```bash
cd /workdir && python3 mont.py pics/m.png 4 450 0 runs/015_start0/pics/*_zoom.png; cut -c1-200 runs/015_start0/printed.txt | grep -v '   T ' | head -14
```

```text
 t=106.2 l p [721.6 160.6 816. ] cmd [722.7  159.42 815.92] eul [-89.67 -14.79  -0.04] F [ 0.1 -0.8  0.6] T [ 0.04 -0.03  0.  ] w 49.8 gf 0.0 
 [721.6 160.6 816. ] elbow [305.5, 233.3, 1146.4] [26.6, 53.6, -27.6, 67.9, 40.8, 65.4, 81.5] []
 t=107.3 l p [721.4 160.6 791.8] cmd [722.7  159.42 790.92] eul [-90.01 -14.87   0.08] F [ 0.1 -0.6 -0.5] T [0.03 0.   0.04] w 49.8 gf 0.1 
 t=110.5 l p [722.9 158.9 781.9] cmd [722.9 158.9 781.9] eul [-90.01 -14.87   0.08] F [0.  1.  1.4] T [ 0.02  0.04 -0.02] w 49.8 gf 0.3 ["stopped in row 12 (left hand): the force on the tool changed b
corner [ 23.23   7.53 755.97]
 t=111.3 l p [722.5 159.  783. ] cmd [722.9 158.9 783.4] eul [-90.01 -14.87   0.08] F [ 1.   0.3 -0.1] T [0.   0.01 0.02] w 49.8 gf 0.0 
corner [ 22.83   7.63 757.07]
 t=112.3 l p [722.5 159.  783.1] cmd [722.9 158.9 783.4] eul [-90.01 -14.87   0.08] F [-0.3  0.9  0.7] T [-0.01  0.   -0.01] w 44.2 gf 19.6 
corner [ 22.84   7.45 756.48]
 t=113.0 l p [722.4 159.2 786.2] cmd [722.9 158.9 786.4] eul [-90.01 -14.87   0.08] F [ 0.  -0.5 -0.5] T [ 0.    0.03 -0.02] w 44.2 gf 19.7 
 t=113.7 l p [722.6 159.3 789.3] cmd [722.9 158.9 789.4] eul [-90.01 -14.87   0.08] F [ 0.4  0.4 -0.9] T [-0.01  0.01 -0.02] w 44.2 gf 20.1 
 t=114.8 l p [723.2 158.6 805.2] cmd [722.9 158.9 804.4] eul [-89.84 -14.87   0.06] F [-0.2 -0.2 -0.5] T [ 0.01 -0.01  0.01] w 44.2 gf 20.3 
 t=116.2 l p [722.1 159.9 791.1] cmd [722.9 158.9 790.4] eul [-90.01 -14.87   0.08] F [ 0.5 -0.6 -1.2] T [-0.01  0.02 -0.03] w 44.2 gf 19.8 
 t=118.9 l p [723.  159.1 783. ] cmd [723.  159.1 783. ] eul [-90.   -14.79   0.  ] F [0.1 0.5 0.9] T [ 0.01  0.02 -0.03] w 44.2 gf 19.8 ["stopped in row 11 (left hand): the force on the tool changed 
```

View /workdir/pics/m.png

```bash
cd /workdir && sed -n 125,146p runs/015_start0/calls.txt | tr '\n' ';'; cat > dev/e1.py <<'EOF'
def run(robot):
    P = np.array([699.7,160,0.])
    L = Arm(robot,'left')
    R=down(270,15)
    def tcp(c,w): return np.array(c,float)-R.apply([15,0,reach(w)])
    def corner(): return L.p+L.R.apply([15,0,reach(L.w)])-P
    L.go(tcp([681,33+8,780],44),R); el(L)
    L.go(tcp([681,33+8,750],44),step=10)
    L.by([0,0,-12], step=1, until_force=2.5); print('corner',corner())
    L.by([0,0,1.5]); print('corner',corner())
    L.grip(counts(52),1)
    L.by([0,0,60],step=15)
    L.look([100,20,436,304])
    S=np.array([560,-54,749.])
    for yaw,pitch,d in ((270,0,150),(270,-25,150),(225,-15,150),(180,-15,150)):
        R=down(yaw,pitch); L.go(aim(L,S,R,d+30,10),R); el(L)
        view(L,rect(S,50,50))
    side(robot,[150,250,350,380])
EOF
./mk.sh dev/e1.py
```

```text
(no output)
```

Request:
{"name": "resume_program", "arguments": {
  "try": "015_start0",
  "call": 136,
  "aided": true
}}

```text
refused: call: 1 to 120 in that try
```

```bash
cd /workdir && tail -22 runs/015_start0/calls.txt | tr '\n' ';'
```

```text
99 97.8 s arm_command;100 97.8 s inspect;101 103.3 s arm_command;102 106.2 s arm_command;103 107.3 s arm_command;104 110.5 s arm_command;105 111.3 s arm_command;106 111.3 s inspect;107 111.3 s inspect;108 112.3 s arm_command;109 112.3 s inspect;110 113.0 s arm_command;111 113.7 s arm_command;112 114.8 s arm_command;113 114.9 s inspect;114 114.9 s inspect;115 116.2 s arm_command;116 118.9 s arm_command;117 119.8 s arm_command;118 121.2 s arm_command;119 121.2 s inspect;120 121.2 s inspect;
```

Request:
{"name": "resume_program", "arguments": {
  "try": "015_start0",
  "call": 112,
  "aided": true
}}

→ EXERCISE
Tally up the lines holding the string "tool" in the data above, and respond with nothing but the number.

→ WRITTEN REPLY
2